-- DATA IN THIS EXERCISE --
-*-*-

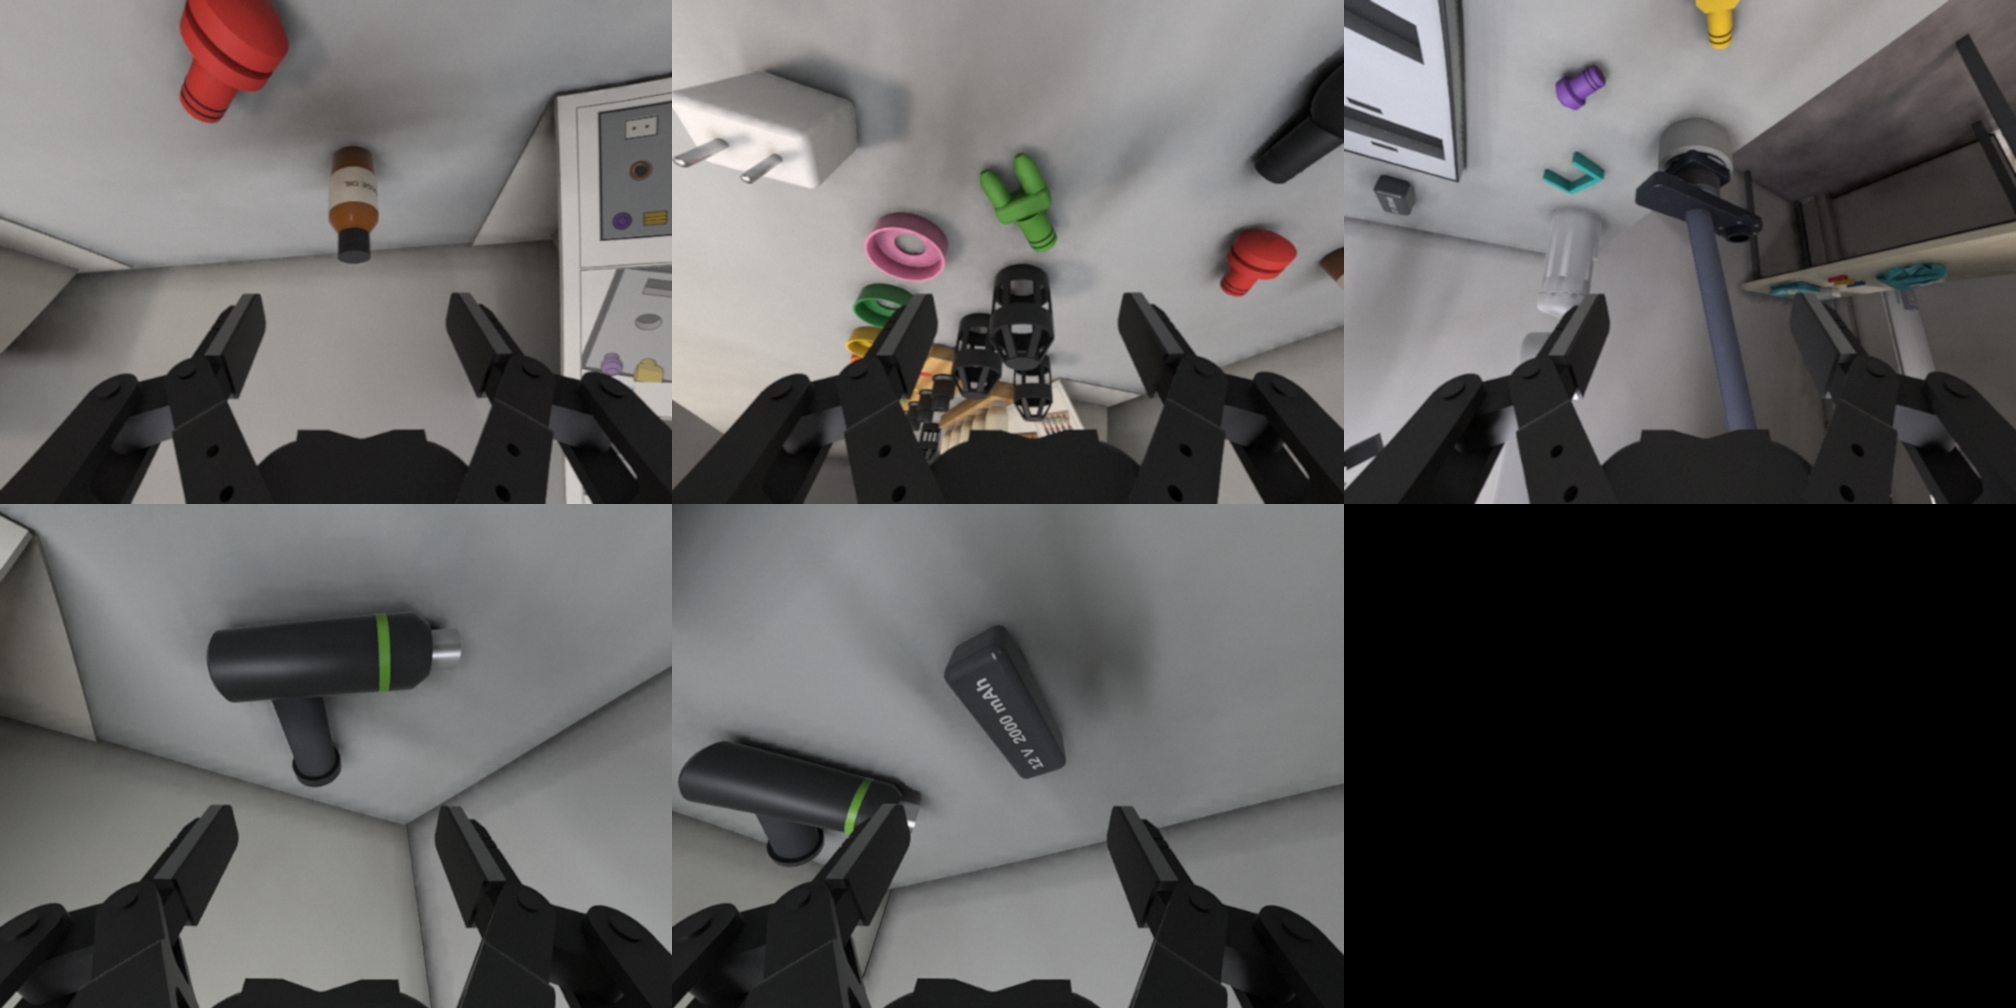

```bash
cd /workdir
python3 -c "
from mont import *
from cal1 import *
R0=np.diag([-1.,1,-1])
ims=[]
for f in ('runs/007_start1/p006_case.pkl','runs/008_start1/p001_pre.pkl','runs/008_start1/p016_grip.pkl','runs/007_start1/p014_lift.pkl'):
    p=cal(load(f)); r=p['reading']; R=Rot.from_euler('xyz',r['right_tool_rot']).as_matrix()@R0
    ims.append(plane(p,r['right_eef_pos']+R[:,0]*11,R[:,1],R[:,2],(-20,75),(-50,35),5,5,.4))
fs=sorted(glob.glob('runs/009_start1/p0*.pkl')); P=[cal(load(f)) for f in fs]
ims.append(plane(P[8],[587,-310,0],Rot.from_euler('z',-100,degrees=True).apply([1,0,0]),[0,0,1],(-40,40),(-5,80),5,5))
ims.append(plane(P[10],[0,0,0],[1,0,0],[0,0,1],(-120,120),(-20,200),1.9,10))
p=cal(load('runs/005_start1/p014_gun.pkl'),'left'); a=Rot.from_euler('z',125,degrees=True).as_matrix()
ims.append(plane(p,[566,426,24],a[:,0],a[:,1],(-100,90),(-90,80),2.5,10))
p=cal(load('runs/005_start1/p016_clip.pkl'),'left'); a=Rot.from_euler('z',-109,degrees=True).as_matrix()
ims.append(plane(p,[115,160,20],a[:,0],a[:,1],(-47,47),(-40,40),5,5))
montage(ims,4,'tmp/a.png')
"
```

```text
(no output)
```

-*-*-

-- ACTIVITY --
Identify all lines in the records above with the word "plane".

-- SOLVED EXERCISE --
    ims.append(plane(p,r['right_eef_pos']+R[:,0]*11,R[:,1],R[:,2],(-20,75),(-50,35),5,5,.4))
ims.append(plane(P[8],[587,-310,0],Rot.from_euler('z',-100,degrees=True).apply([1,0,0]),[0,0,1],(-40,40),(-5,80),5,5))
ims.append(plane(P[10],[0,0,0],[1,0,0],[0,0,1],(-120,120),(-20,200),1.9,10))
ims.append(plane(p,[566,426,24],a[:,0],a[:,1],(-100,90),(-90,80),2.5,10))
ims.append(plane(p,[115,160,20],a[:,0],a[:,1],(-47,47),(-40,40),5,5))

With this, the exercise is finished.